Cela relève aussi d’une conception problématique de l’histoire. Tantôt le monde est assigné à une direction, une évolution, une finalité, bref une téléologie, celle de la sécularisation et du désenchantement que l’islamisme aurait voulu mettre à mal, avant, en fin de compte, de rentrer dans le rang et de se transformer en islamo-démocratie. Tantôt, c’est au fonctionnement cyclique de l’histoire que le monde est confronté, avec en perspective l’idée d’un éternel recommencement. En attribuant à des mouvements politiques un projet révolutionnaire, par exemple, on peut faire le constat de ce qu’ils n’ont pas réussi dans les objectifs qu’ils s’étaient assignés et donc en conclure à leur échec ou à leur caractère illusoire. Ce faisant, toutefois, on perd de vue que le projet révolutionnaire n’était peut-être pas tant celui de ces mouvements que celui qu’on leur prêtait. Si les mouvements politiques aspirent à quelque chose, c’est en général à contester le pouvoir en place et à le remplacer. Dans ces conditions, c’est un drôle de procès que celui qui affirme l’échec de ces mouvements à réaliser un projet idéologique qu’ils n’ont jamais eu. Le seul échec qui les guette est de ne pas accéder au pouvoir ou, après y avoir accédé, de le perdre.

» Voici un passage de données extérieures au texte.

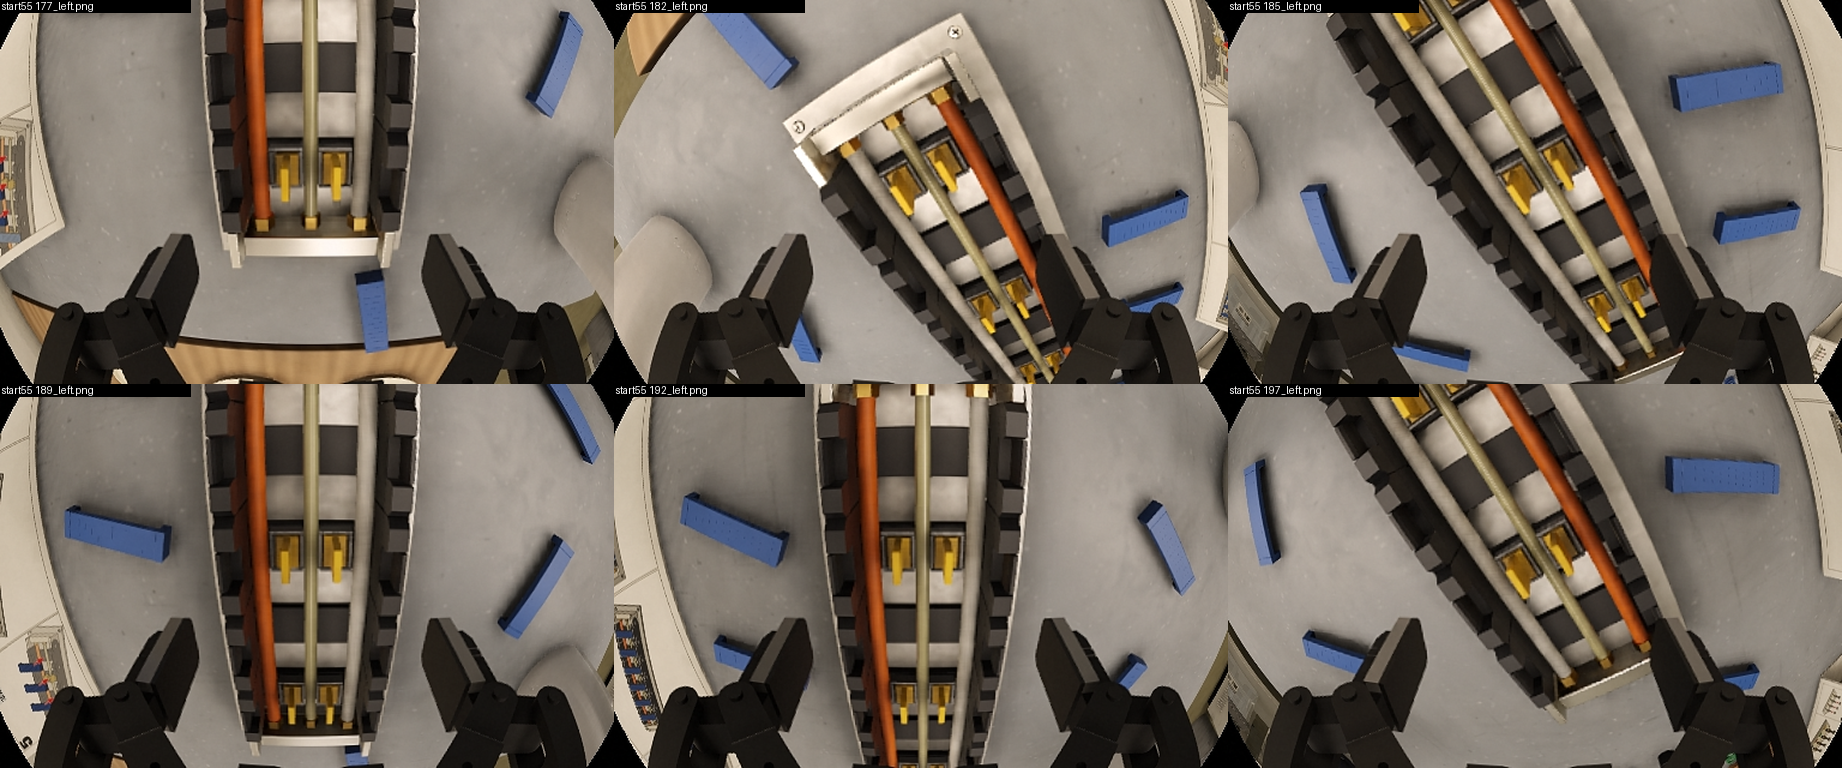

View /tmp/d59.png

Si, en France, aujourd’hui, on s’intéresse à la charia, c’est parce qu’on a l’obsession de l’islam et des musulmans, pour des raisons qui semblent objectives mais qui, souvent, dépendent plutôt de notre façon de poser les questions. En ce sens, le mode de construction du discours est central. Comme l’islam et la charia sont un point de fixation du débat public, la capacité à imposer le discours faisant autorité est devenue cruciale. Parce qu’il porte sur des « parts de marché » électoralistes, l’enjeu touche directement au pouvoir, à sa conquête et à sa conservation. Souvent, un tel discours, ce qu’on pourrait appeler un maître-récit, est, dans un jeu de miroirs, le contre-récit d’un autre maître-récit. Le maître-récit de l’ouléma est que la charia est un idéal conduisant ceux et celles qui la suivent au Salut ; et le maître-récit des pourfendeurs de l’islam est que la charia est un mal qui fait de ses affidés la source de nombreux maux affectant le monde. Dans les deux cas, la charia est une chose en soi qui détermine nécessairement la nature de ceux qui la suivent et de ce qu’ils font. Mais la moralité de l’histoire est évidemment aux antipodes, selon la version que l’on choisit et la distribution des rôles, entre « bons » et « méchants », qu’elle implique. Et comme ces deux attributs moraux sont exclusifs l’un de l’autre, les héros d’un récit sont les malfaiteurs de l’autre, et vice versa.

La production de ce type de discours, qui prétendent à une vérité exclusive, constitue un outil politique puissant dans les mains de promoteurs aux fortes propensions populistes. Ils visent à naturaliser une version de la vérité, à faire en sorte qu’elle s’impose comme allant de soi, à construire une vision des choses faisant autorité et à en dégager des conséquences politiques. Ainsi en va-t-il du monde ! Mais ce n’est sans doute pas la tâche de l’analyste, à partir de l’autorité de son savoir, que de les cautionner ou redoubler.



[1] Paul Veyne, Quand notre monde est devenu chrétien, Albin Michel, 2007, p. 249.

[2]Op.cit., p.263.

[3]Marcel Gauchet, La religion dans la démocratie, p.29.